Советское искусствознание очень ценило это свойство искусства Ге: стоило придумать, что его евангельские сцены на самом деле не были религиозной живописью, как говорить о Ге и, главное, объяснять на его примере прогрессивную суть передвижничества, стало очень удобно. Ну, про нерелигиозность это они, конечно, загнули: судя по той истовой (как, впрочем, и все чувства у Ге) враждебности, с которой он относился к опытам на этом поле Виктора Васнецова и Михаила Нестерова, себя он считал как раз самым что ни на есть настоящим религиозным художником. В том смысле, в каком христианство можно считать большим гуманистическим учением. И тут трактовки возможны любые. Вот, например, рабочий Фунтиков, приведенный Надеждой Константиновной Крупской смотреть на «Распятие» Ге, увидел капиталиста и рабочего, чем довел художника до слез радости и умиления.
Один из, казалось бы, бесспорных авторитетов русской живописной школы впервые показан с неожиданной стороны – художником весьма неровным и непостоянным. «Костя, как хамелеон, был изменчив: то он был прилежен, то ленив, то очарователен, то несносен, наивный и ко всему завистливый, доверчивый и подозрительный. То простодушный, то коварный, Костя легко проникал, так сказать, в душу, и так часто о нем хотелось забыть… В нем была такая смесь хорошего с „так себе“» – Михаил Нестеров, давший такую характеристику своему приятелю по Московскому училищу живописи, ваяния и зодчества, сам не избежал в ней очевидной зависти младшего на год степенного юнца к красивому и популярному товарищу, но есть в этих словах и то, что применимо к творчеству Коровина как таковому.
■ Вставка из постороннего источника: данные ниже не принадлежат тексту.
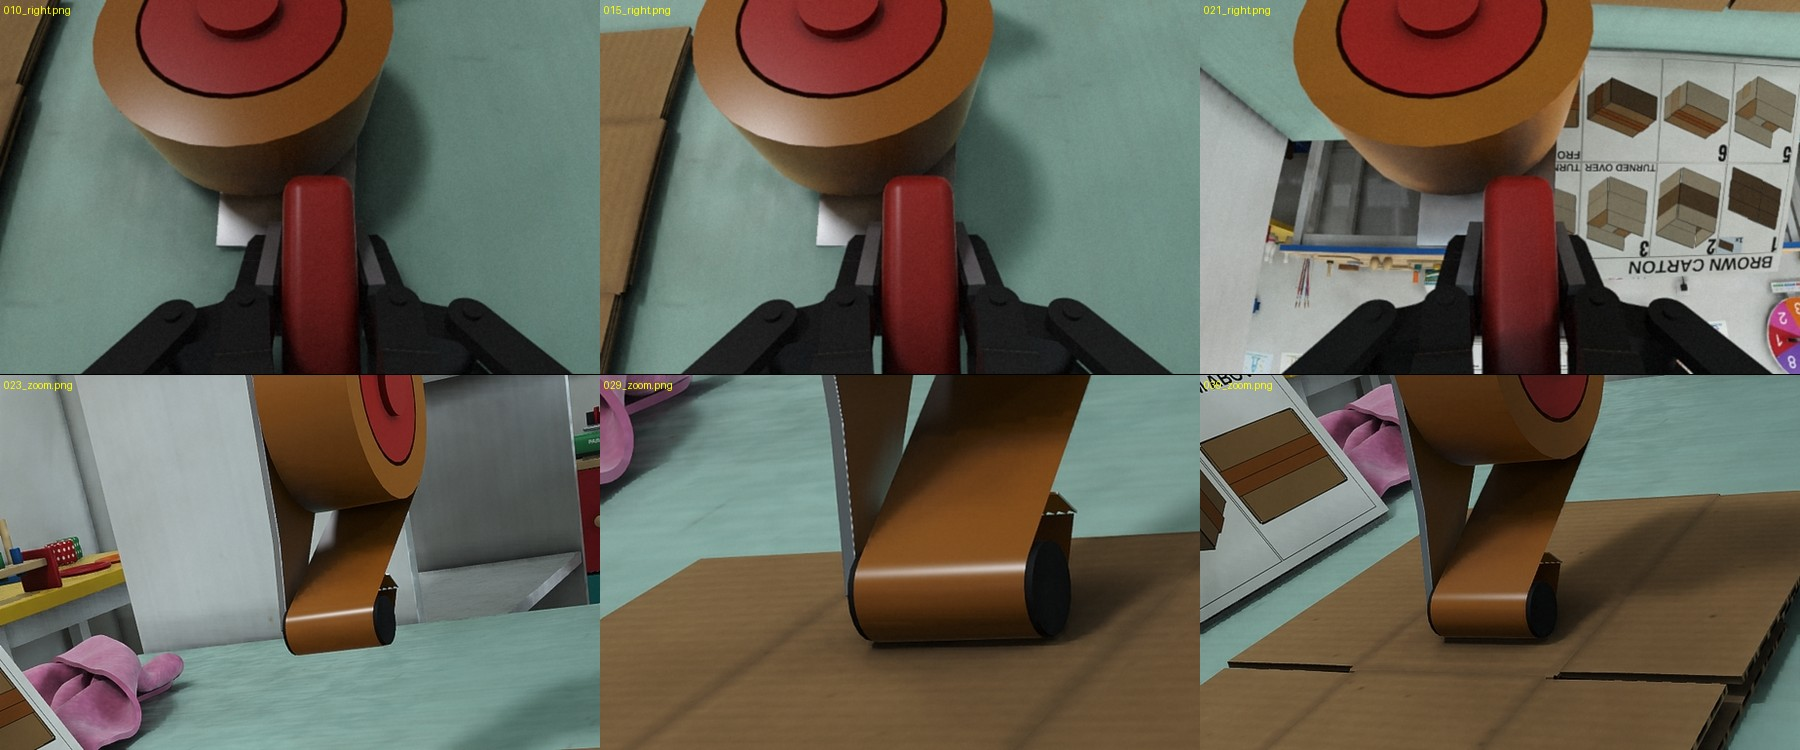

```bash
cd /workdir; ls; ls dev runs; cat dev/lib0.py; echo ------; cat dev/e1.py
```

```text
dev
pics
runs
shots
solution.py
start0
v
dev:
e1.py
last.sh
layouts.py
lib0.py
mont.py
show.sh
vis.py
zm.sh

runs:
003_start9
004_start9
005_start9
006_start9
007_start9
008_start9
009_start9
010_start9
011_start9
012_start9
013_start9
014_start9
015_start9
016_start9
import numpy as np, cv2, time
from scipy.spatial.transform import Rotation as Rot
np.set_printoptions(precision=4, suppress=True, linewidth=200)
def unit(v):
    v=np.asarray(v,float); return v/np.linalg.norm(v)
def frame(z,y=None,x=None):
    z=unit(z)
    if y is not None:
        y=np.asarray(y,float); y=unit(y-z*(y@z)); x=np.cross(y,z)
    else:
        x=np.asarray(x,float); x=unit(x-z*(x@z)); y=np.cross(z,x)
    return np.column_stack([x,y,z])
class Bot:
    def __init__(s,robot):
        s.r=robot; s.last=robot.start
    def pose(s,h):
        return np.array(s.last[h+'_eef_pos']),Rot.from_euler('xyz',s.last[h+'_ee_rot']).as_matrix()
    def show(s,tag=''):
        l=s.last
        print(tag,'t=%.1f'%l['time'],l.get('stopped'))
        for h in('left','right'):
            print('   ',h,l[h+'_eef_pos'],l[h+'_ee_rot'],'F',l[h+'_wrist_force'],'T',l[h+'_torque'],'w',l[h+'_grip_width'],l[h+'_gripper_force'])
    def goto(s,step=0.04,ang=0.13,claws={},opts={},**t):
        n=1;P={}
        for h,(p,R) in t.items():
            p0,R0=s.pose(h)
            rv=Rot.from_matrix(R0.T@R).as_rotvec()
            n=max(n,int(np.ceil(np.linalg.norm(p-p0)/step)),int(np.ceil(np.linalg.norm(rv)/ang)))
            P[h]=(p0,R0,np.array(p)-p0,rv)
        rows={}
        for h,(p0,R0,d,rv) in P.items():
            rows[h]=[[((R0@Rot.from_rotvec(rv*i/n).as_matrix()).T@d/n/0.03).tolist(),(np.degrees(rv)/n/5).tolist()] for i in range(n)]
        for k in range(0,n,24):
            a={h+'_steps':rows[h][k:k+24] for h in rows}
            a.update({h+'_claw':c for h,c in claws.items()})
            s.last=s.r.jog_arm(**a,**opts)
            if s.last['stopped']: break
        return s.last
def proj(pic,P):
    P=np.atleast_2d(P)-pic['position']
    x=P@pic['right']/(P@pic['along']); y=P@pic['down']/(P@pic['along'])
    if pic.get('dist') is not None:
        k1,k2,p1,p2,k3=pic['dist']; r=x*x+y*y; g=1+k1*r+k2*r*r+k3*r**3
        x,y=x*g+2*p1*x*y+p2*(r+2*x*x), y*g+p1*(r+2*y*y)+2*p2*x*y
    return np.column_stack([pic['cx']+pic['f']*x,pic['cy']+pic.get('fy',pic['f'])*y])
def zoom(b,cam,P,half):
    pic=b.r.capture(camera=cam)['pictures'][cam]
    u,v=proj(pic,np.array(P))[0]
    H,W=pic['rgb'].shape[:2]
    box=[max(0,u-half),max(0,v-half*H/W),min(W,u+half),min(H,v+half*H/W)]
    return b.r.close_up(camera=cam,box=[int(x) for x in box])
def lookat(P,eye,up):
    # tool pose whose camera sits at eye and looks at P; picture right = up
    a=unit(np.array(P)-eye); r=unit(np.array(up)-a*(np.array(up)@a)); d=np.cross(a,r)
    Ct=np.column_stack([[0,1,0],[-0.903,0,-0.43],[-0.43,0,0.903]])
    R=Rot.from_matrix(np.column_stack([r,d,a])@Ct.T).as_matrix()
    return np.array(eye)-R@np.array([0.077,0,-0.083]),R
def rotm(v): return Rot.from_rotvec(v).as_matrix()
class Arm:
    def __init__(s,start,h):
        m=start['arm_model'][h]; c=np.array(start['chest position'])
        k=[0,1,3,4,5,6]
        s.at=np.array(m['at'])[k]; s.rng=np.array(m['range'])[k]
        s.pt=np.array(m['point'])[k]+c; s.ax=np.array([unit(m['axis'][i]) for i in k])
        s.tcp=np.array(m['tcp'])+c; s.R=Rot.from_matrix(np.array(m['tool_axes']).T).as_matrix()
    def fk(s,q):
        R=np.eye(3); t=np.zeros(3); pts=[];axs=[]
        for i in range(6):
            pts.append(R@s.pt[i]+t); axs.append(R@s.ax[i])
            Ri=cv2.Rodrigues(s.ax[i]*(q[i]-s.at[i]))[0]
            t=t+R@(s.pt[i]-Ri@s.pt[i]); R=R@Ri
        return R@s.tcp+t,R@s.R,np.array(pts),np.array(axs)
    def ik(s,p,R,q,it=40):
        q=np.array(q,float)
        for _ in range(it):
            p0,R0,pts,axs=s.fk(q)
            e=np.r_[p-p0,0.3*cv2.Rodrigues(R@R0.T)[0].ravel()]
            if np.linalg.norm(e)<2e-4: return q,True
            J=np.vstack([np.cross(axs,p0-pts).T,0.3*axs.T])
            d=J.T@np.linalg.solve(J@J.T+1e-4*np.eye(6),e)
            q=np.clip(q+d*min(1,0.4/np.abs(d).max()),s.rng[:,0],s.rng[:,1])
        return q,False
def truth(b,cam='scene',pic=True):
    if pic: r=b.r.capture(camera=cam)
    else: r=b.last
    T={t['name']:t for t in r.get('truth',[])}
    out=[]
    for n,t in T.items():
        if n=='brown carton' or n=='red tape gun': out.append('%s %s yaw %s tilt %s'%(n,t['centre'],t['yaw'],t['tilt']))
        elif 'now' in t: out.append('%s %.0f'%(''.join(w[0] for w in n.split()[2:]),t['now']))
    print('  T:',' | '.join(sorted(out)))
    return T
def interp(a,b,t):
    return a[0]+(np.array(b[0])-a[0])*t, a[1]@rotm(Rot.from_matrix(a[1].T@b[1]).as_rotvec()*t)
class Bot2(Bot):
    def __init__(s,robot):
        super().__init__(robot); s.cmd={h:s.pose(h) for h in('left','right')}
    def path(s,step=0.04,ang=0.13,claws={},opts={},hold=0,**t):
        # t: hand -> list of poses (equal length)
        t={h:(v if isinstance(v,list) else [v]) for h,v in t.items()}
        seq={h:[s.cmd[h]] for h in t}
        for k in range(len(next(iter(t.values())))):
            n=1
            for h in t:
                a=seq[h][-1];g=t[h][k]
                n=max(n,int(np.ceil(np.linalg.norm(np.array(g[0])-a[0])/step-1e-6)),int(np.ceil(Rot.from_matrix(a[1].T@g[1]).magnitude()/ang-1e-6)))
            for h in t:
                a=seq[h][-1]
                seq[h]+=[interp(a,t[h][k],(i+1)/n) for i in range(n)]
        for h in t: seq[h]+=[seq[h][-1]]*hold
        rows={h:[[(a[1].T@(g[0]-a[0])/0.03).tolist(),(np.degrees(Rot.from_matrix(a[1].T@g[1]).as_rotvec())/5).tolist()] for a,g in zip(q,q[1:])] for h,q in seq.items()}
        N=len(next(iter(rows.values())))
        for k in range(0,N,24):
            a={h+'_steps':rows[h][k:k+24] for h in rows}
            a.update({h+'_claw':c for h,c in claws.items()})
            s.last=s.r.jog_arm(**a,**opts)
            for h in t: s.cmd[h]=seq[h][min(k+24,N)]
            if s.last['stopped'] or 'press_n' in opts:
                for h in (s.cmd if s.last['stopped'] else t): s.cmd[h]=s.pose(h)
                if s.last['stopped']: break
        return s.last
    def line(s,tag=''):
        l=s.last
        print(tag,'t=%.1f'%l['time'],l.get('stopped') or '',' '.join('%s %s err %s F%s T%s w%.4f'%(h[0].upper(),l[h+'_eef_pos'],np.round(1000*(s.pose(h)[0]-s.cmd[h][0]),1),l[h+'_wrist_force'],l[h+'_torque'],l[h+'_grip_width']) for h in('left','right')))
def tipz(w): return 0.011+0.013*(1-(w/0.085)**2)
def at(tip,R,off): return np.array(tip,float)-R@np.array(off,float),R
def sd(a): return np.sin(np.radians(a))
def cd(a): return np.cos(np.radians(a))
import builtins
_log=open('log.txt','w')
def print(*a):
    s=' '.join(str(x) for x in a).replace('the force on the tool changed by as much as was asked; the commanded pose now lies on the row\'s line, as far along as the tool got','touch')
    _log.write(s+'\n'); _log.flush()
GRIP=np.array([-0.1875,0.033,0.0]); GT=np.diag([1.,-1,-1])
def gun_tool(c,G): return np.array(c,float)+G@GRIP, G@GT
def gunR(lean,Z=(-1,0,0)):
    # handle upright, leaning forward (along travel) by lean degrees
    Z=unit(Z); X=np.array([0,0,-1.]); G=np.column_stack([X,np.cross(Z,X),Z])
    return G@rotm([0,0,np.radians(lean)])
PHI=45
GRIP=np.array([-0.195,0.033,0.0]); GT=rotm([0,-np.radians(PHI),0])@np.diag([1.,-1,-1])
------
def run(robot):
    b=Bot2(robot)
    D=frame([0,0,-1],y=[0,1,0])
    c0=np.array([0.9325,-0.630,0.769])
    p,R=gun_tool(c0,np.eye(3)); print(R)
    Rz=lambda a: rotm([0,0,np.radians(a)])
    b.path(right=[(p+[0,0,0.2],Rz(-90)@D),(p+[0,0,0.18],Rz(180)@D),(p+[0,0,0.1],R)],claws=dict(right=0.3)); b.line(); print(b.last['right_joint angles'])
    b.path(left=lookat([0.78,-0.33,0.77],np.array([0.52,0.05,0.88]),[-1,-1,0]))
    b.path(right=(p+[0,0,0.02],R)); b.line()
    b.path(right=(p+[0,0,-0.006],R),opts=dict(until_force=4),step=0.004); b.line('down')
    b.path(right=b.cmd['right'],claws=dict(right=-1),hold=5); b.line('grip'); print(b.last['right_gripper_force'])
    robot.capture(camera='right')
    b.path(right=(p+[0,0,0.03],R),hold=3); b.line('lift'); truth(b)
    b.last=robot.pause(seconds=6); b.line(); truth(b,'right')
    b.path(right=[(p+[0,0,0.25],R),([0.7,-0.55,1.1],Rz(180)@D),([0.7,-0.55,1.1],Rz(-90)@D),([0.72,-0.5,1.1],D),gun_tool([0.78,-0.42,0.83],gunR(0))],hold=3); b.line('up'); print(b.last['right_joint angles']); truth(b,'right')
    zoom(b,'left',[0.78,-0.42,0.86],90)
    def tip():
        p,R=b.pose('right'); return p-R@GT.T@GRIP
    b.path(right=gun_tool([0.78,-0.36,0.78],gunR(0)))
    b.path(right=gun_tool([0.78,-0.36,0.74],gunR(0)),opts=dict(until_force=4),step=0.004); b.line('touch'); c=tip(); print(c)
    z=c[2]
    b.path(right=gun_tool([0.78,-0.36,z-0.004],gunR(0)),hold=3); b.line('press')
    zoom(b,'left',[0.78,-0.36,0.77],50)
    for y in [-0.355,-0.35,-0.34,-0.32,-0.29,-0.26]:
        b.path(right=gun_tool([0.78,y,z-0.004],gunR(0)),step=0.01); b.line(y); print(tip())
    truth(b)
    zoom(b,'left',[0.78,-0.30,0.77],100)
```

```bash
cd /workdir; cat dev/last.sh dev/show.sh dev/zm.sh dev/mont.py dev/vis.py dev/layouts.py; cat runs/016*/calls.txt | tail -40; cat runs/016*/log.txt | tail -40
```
Вторит Нестерову и Александр Бенуа: «Коровин – баловень Аполлона, большой и тонкий талант, но человек мало уравновешенный, хватающийся за многое и ничего не доводящий до конца». И даже хвала Виктора Васнецова: «Самая характерная черта его как человека – это способность возбуждать и создавать вокруг себя творческий энтузиазм: работая с ним, немудрено взвиться и повыше облака ходячего» – звучит как еще одно свидетельство: сила Коровина была в его невероятной человеческой харизме.
Когда смотришь на работы Коровина на сборной выставке или в альбоме, этот художник представляется вполне уравновешенным российской серой мутноватостью импрессионистом североевропейского толка. Единственным у нас импрессионистом чистой воды. Но показ Коровина как героя монографической экспозиции приводит к значительной коррекции этого устоявшегося мнения.
Он метался и менялся, играл и совсем не всегда выигрывал. Он совсем не так ровно хорош, как нам привычно думать, и далеко не так импрессионистичен, как нас учили. Его парижские ночи сродни не светлому Моне или Писсарро, а любящему броские спецэффекты Куинджи. У него есть такие вкусовые провалы (вроде «Онегина в постели»), что даже смотреть стыдно. И есть такие вершины (вроде десятка самых знаменитых его портретов), что его место на пьедестале рядом с Серовым или Нестеровым кажется совершенно естественным. И нет тут закона, дело не в величии замысла или уважении к жанру и виду искусства. Коровин может быть прекрасен в поденщине театральных декораций или журнальной обложке и может провалиться в халтуру в портрете.
Странный художник. Современники это отлично понимали. Лучше всех это сформулировал тот же Бенуа: «Коровин – удивительный, прирожденный стилист. То, что мерещилось Куинджи, удалось Коровину. Не хуже японцев и вовсе не подражая японцам, с удивительным остроумием, с удивительным пониманием сокращает он средства выражения до минимума и тем самым достигает такой силы, такой определенности, каких не найти, пожалуй, и на Западе».
Все это могло бы поколебать наши на малом знании основанные представления о Коровине. Однако Коровин – это большой отечественный миф. Влияние Коровина как «главного русского импрессиониста» на бедную цветом и светом советскую живопись середины прошлого века бесспорно. То, что говорил Васнецов о степени заразительности таланта этого человека, перешло и на его полотна. С них в 1950–1960‐е считывали то, чего там, может, и не было вовсе (чистоту красок, первичность глаза перед идеей и свободу дыхания прежде всего). «Демон из Докучаева переулка», как Коровина окрестили однокашники, сумел заразить собой потомков. А это мало кому даже из самых великих удается.